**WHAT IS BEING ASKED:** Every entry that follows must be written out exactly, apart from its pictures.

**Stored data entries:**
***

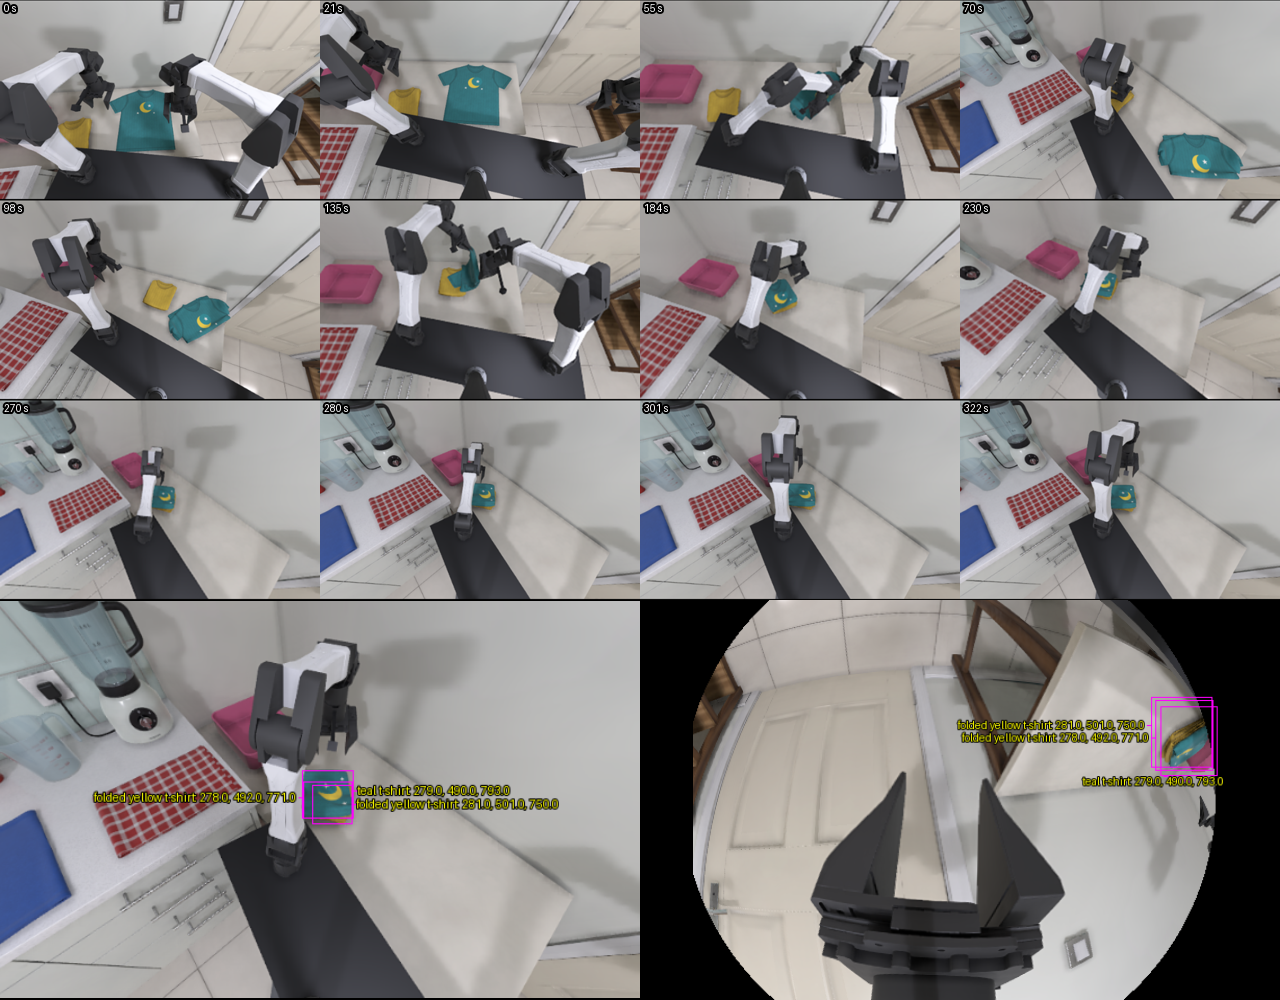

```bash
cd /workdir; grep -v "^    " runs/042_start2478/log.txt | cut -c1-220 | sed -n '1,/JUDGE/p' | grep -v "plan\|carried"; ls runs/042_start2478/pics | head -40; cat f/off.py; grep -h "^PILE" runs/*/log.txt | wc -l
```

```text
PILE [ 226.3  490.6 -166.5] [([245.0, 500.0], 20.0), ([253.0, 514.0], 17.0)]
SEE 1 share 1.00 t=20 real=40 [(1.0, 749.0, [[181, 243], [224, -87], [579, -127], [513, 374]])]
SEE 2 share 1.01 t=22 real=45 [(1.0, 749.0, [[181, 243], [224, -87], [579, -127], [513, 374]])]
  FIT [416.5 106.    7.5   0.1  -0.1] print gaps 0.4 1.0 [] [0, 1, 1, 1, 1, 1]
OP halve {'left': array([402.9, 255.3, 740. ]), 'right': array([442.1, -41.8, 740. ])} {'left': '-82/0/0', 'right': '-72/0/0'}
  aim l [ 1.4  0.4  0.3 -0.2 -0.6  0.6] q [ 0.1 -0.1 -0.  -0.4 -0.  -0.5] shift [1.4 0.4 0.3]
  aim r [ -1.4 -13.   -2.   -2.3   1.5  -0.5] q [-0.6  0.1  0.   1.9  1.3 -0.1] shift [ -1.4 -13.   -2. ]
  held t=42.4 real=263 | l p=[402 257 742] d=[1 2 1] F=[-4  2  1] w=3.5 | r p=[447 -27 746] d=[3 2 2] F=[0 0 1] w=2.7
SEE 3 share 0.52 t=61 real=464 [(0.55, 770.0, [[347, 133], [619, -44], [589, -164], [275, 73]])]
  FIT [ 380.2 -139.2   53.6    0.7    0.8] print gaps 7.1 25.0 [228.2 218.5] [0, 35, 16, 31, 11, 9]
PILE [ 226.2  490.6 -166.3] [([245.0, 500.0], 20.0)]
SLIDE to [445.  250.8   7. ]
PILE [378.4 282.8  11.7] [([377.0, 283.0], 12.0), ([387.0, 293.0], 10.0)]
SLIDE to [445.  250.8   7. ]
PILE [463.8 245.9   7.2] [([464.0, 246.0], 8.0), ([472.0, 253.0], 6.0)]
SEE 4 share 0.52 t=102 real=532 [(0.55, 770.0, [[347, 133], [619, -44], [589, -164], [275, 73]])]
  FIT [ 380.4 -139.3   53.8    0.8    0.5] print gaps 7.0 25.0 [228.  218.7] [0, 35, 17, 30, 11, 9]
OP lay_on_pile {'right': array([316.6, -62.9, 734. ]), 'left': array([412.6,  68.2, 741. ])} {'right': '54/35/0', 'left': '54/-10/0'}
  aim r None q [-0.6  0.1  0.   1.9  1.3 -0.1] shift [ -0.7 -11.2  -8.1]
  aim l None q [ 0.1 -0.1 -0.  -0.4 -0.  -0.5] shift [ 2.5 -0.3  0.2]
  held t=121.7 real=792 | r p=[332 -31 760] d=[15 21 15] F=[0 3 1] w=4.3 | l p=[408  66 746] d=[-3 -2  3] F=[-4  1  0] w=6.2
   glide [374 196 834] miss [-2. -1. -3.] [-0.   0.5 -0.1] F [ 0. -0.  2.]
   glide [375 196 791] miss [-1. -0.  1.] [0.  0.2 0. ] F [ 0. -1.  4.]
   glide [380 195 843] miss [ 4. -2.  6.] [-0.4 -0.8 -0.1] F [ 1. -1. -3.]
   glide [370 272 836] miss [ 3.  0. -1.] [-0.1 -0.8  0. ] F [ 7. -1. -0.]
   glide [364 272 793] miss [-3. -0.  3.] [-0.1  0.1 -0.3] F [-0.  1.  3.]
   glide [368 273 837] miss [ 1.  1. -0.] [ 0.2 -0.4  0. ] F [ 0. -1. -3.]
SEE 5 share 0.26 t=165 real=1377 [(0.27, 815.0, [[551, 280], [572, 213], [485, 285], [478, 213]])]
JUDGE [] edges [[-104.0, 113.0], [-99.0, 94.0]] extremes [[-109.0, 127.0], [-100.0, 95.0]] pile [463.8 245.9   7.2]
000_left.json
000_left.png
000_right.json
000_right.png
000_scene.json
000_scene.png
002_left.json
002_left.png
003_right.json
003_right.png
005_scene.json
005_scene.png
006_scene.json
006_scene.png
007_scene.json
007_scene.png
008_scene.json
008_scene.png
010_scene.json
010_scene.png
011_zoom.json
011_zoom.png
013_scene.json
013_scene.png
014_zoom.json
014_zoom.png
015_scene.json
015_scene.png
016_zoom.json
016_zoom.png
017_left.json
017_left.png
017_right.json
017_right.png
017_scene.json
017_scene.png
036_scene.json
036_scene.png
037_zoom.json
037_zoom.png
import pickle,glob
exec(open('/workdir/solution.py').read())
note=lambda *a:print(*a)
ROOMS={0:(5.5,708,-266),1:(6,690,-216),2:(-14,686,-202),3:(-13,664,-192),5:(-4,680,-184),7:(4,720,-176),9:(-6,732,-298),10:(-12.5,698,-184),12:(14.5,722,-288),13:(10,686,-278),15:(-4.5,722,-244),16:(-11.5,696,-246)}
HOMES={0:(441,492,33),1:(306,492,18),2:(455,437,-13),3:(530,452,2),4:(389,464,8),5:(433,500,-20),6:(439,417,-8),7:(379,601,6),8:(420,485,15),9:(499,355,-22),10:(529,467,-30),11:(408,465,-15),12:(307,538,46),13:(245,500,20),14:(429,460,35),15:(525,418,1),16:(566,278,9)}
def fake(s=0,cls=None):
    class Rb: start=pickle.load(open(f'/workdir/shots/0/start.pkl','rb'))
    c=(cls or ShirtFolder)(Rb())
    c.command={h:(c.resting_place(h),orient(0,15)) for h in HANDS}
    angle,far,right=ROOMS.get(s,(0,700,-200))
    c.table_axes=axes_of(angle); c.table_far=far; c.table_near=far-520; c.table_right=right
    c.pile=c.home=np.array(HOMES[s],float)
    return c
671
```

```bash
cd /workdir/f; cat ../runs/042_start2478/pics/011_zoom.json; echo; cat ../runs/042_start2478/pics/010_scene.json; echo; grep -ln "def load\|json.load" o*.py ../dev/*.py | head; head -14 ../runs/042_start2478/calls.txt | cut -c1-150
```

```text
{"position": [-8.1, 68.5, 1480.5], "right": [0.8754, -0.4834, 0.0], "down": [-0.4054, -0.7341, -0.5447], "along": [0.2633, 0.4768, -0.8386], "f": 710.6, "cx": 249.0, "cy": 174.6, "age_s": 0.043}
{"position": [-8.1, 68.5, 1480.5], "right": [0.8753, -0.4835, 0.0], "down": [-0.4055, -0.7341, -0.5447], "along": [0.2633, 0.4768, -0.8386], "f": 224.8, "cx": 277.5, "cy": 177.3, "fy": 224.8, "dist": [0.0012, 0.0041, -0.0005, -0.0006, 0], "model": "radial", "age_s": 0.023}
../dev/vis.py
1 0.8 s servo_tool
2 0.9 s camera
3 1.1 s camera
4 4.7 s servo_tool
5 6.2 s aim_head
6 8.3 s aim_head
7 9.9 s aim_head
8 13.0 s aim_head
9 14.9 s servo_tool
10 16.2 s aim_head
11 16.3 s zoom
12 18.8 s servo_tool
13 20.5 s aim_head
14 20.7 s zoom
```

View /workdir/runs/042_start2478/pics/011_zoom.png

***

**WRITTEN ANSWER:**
```bash
cd /workdir; grep -v "^    " runs/042_start2478/log.txt | cut -c1-220 | sed -n '1,/JUDGE/p' | grep -v "plan\|carried"; ls runs/042_start2478/pics | head -40; cat f/off.py; grep -h "^PILE" runs/*/log.txt | wc -l
```

```text
PILE [ 226.3  490.6 -166.5] [([245.0, 500.0], 20.0), ([253.0, 514.0], 17.0)]
SEE 1 share 1.00 t=20 real=40 [(1.0, 749.0, [[181, 243], [224, -87], [579, -127], [513, 374]])]
SEE 2 share 1.01 t=22 real=45 [(1.0, 749.0, [[181, 243], [224, -87], [579, -127], [513, 374]])]
  FIT [416.5 106.    7.5   0.1  -0.1] print gaps 0.4 1.0 [] [0, 1, 1, 1, 1, 1]
OP halve {'left': array([402.9, 255.3, 740. ]), 'right': array([442.1, -41.8, 740. ])} {'left': '-82/0/0', 'right': '-72/0/0'}
  aim l [ 1.4  0.4  0.3 -0.2 -0.6  0.6] q [ 0.1 -0.1 -0.  -0.4 -0.  -0.5] shift [1.4 0.4 0.3]
  aim r [ -1.4 -13.   -2.   -2.3   1.5  -0.5] q [-0.6  0.1  0.   1.9  1.3 -0.1] shift [ -1.4 -13.   -2. ]
  held t=42.4 real=263 | l p=[402 257 742] d=[1 2 1] F=[-4  2  1] w=3.5 | r p=[447 -27 746] d=[3 2 2] F=[0 0 1] w=2.7
SEE 3 share 0.52 t=61 real=464 [(0.55, 770.0, [[347, 133], [619, -44], [589, -164], [275, 73]])]
  FIT [ 380.2 -139.2   53.6    0.7    0.8] print gaps 7.1 25.0 [228.2 218.5] [0, 35, 16, 31, 11, 9]
PILE [ 226.2  490.6 -166.3] [([245.0, 500.0], 20.0)]
SLIDE to [445.  250.8   7. ]
PILE [378.4 282.8  11.7] [([377.0, 283.0], 12.0), ([387.0, 293.0], 10.0)]
SLIDE to [445.  250.8   7. ]
PILE [463.8 245.9   7.2] [([464.0, 246.0], 8.0), ([472.0, 253.0], 6.0)]
SEE 4 share 0.52 t=102 real=532 [(0.55, 770.0, [[347, 133], [619, -44], [589, -164], [275, 73]])]
  FIT [ 380.4 -139.3   53.8    0.8    0.5] print gaps 7.0 25.0 [228.  218.7] [0, 35, 17, 30, 11, 9]
OP lay_on_pile {'right': array([316.6, -62.9, 734. ]), 'left': array([412.6,  68.2, 741. ])} {'right': '54/35/0', 'left': '54/-10/0'}
  aim r None q [-0.6  0.1  0.   1.9  1.3 -0.1] shift [ -0.7 -11.2  -8.1]
  aim l None q [ 0.1 -0.1 -0.  -0.4 -0.  -0.5] shift [ 2.5 -0.3  0.2]
  held t=121.7 real=792 | r p=[332 -31 760] d=[15 21 15] F=[0 3 1] w=4.3 | l p=[408  66 746] d=[-3 -2  3] F=[-4  1  0] w=6.2
   glide [374 196 834] miss [-2. -1. -3.] [-0.   0.5 -0.1] F [ 0. -0.  2.]
   glide [375 196 791] miss [-1. -0.  1.] [0.  0.2 0. ] F [ 0. -1.  4.]
   glide [380 195 843] miss [ 4. -2.  6.] [-0.4 -0.8 -0.1] F [ 1. -1. -3.]
   glide [370 272 836] miss [ 3.  0. -1.] [-0.1 -0.8  0. ] F [ 7. -1. -0.]
   glide [364 272 793] miss [-3. -0.  3.] [-0.1  0.1 -0.3] F [-0.  1.  3.]
   glide [368 273 837] miss [ 1.  1. -0.] [ 0.2 -0.4  0. ] F [ 0. -1. -3.]
SEE 5 share 0.26 t=165 real=1377 [(0.27, 815.0, [[551, 280], [572, 213], [485, 285], [478, 213]])]
JUDGE [] edges [[-104.0, 113.0], [-99.0, 94.0]] extremes [[-109.0, 127.0], [-100.0, 95.0]] pile [463.8 245.9   7.2]
000_left.json
000_left.png
000_right.json
000_right.png
000_scene.json
000_scene.png
002_left.json
002_left.png
003_right.json
003_right.png
005_scene.json
005_scene.png
006_scene.json
006_scene.png
007_scene.json
007_scene.png
008_scene.json
008_scene.png
010_scene.json
010_scene.png
011_zoom.json
011_zoom.png
013_scene.json
013_scene.png
014_zoom.json
014_zoom.png
015_scene.json
015_scene.png
016_zoom.json
016_zoom.png
017_left.json
017_left.png
017_right.json
017_right.png
017_scene.json
017_scene.png
036_scene.json
036_scene.png
037_zoom.json
037_zoom.png
import pickle,glob
exec(open('/workdir/solution.py').read())
note=lambda *a:print(*a)
ROOMS={0:(5.5,708,-266),1:(6,690,-216),2:(-14,686,-202),3:(-13,664,-192),5:(-4,680,-184),7:(4,720,-176),9:(-6,732,-298),10:(-12.5,698,-184),12:(14.5,722,-288),13:(10,686,-278),15:(-4.5,722,-244),16:(-11.5,696,-246)}
HOMES={0:(441,492,33),1:(306,492,18),2:(455,437,-13),3:(530,452,2),4:(389,464,8),5:(433,500,-20),6:(439,417,-8),7:(379,601,6),8:(420,485,15),9:(499,355,-22),10:(529,467,-30),11:(408,465,-15),12:(307,538,46),13:(245,500,20),14:(429,460,35),15:(525,418,1),16:(566,278,9)}
def fake(s=0,cls=None):
    class Rb: start=pickle.load(open(f'/workdir/shots/0/start.pkl','rb'))
    c=(cls or ShirtFolder)(Rb())
    c.command={h:(c.resting_place(h),orient(0,15)) for h in HANDS}
    angle,far,right=ROOMS.get(s,(0,700,-200))
    c.table_axes=axes_of(angle); c.table_far=far; c.table_near=far-520; c.table_right=right
    c.pile=c.home=np.array(HOMES[s],float)
    return c
671
```

```bash
cd /workdir/f; cat ../runs/042_start2478/pics/011_zoom.json; echo; cat ../runs/042_start2478/pics/010_scene.json; echo; grep -ln "def load\|json.load" o*.py ../dev/*.py | head; head -14 ../runs/042_start2478/calls.txt | cut -c1-150
```

```text
{"position": [-8.1, 68.5, 1480.5], "right": [0.8754, -0.4834, 0.0], "down": [-0.4054, -0.7341, -0.5447], "along": [0.2633, 0.4768, -0.8386], "f": 710.6, "cx": 249.0, "cy": 174.6, "age_s": 0.043}
{"position": [-8.1, 68.5, 1480.5], "right": [0.8753, -0.4835, 0.0], "down": [-0.4055, -0.7341, -0.5447], "along": [0.2633, 0.4768, -0.8386], "f": 224.8, "cx": 277.5, "cy": 177.3, "fy": 224.8, "dist": [0.0012, 0.0041, -0.0005, -0.0006, 0], "model": "radial", "age_s": 0.023}
../dev/vis.py
1 0.8 s servo_tool
2 0.9 s camera
3 1.1 s camera
4 4.7 s servo_tool
5 6.2 s aim_head
6 8.3 s aim_head
7 9.9 s aim_head
8 13.0 s aim_head
9 14.9 s servo_tool
10 16.2 s aim_head
11 16.3 s zoom
12 18.8 s servo_tool
13 20.5 s aim_head
14 20.7 s zoom
```

View /workdir/runs/042_start2478/pics/011_zoom.png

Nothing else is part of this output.